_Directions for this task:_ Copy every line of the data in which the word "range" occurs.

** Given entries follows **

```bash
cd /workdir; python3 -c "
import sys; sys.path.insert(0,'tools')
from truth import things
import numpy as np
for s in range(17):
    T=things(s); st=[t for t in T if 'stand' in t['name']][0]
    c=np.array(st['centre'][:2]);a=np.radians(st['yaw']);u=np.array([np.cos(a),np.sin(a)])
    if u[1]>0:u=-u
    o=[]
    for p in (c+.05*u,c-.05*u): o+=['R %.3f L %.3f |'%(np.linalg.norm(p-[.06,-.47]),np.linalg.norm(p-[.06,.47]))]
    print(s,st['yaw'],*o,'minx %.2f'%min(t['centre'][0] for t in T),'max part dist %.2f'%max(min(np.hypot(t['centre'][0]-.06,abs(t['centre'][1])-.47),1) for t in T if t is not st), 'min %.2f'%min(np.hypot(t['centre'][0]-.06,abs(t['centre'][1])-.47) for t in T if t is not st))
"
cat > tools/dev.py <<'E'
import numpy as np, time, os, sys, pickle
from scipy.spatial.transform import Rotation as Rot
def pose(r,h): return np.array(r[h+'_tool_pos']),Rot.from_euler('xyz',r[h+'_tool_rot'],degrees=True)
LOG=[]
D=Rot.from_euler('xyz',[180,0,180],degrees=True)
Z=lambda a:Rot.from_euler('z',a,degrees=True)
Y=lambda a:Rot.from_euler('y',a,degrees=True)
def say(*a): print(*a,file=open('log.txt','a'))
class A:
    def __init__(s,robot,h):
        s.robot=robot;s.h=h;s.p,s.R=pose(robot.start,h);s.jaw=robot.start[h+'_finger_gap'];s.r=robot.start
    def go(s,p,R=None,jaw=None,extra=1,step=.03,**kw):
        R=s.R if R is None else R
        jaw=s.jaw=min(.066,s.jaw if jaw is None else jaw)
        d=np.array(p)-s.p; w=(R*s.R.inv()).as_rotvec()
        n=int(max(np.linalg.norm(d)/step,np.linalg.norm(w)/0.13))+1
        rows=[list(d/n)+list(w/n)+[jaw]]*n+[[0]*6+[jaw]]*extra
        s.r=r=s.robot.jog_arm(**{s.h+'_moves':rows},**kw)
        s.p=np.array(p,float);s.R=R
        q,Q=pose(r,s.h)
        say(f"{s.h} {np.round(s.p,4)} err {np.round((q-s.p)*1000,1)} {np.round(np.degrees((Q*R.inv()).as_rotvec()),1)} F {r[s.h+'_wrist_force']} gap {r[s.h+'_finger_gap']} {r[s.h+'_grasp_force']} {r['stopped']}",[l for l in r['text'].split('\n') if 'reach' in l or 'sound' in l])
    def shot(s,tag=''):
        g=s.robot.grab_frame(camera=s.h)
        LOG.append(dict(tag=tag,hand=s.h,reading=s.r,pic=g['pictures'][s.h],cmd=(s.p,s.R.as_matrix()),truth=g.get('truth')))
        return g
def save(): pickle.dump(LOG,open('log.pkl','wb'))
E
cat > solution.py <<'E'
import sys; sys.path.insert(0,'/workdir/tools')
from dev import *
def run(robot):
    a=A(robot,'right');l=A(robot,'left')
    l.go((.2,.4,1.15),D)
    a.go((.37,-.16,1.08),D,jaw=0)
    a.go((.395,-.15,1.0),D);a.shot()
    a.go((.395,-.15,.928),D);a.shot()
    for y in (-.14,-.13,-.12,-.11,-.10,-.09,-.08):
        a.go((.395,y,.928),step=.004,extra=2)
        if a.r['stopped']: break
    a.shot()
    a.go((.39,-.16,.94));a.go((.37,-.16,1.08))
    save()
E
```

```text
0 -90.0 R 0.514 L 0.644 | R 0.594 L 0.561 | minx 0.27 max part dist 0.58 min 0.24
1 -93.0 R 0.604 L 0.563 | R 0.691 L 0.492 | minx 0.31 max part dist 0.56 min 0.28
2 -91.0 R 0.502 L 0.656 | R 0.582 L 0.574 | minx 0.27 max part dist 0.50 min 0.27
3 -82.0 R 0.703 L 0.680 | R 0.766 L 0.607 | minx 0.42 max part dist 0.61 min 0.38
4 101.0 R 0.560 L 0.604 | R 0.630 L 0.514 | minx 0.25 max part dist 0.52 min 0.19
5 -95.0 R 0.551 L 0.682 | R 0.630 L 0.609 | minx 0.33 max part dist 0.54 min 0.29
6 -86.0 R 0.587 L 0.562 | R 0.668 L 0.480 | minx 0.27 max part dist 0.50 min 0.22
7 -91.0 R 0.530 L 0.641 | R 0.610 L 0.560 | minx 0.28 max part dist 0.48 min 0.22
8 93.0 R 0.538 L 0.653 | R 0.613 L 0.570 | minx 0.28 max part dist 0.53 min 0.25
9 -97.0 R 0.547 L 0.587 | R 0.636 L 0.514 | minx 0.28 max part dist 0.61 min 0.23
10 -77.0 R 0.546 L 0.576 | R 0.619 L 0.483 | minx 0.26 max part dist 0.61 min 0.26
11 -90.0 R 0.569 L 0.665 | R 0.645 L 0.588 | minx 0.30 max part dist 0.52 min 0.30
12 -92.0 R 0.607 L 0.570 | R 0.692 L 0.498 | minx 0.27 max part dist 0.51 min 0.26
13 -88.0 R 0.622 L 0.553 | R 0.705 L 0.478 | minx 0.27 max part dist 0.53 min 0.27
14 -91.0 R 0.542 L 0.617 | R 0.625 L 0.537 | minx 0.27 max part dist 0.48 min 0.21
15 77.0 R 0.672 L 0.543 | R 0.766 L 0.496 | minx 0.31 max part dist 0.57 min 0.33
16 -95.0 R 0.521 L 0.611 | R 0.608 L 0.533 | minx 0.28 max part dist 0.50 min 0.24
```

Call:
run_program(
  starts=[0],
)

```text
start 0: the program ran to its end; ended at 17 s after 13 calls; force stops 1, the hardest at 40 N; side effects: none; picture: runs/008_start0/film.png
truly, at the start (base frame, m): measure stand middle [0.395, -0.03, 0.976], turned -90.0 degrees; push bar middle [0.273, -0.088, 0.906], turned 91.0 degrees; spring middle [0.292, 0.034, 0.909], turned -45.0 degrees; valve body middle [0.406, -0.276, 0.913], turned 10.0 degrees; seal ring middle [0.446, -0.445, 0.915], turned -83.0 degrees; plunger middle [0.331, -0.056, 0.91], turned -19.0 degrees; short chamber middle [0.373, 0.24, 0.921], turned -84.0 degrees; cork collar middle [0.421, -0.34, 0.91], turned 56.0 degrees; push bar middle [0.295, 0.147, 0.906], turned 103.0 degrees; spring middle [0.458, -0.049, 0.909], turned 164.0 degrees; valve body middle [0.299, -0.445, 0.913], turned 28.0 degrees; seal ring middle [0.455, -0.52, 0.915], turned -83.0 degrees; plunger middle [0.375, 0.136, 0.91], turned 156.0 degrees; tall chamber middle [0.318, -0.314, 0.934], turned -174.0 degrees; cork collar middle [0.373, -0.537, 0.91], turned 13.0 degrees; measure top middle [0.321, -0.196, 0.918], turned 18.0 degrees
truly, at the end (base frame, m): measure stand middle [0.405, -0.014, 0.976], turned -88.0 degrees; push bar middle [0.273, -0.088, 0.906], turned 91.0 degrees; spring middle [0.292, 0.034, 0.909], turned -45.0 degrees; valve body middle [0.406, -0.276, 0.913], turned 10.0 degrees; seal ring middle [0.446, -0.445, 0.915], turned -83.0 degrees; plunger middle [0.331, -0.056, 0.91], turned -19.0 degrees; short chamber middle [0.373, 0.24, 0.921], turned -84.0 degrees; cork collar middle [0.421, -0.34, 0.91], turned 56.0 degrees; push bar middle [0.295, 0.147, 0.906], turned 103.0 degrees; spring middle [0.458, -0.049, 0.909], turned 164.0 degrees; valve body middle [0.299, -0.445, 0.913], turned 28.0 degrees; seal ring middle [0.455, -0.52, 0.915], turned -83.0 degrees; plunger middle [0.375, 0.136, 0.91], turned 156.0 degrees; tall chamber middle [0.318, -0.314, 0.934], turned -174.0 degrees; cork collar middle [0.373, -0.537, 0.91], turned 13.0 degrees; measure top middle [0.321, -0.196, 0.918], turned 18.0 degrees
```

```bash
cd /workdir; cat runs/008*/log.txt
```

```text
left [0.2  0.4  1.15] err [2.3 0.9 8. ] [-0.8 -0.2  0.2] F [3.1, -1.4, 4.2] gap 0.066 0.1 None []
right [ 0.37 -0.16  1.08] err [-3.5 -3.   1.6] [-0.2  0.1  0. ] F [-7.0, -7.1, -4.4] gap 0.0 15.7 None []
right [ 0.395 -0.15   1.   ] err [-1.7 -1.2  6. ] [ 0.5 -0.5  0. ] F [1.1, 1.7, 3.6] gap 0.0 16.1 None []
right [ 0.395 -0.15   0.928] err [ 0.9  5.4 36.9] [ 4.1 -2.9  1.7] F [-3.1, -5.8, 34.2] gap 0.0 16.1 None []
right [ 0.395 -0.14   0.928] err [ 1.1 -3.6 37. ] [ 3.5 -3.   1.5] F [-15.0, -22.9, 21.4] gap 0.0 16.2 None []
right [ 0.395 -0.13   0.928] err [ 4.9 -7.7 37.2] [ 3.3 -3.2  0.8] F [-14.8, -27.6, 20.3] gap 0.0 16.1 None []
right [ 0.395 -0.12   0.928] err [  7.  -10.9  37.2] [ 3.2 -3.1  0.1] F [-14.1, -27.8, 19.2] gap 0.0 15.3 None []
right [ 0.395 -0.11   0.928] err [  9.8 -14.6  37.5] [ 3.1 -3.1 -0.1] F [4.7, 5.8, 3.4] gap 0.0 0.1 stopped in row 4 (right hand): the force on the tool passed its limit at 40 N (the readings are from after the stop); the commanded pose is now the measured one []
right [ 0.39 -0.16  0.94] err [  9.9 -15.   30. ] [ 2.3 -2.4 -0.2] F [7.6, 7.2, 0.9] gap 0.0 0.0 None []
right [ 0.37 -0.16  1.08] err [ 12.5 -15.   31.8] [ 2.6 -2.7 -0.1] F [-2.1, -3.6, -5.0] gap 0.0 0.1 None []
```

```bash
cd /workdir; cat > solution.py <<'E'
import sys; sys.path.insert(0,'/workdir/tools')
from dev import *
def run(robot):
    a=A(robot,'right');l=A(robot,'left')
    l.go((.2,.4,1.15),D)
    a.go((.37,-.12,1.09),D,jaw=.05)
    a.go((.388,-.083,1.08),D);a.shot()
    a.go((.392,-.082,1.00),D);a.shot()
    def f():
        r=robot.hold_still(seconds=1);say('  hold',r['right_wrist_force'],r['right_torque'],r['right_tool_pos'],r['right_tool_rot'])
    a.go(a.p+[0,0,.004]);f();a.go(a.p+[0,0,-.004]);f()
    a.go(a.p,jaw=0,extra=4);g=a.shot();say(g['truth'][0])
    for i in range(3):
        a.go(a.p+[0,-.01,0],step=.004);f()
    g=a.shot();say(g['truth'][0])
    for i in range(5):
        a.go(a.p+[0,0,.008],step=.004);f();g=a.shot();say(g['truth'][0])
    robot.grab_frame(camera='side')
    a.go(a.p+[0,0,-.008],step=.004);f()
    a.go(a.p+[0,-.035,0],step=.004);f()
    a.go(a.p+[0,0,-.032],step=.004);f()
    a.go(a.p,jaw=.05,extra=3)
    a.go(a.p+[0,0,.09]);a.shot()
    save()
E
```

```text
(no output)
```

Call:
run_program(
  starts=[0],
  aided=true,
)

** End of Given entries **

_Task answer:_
for s in range(17):
    for i in range(3):
    for i in range(5):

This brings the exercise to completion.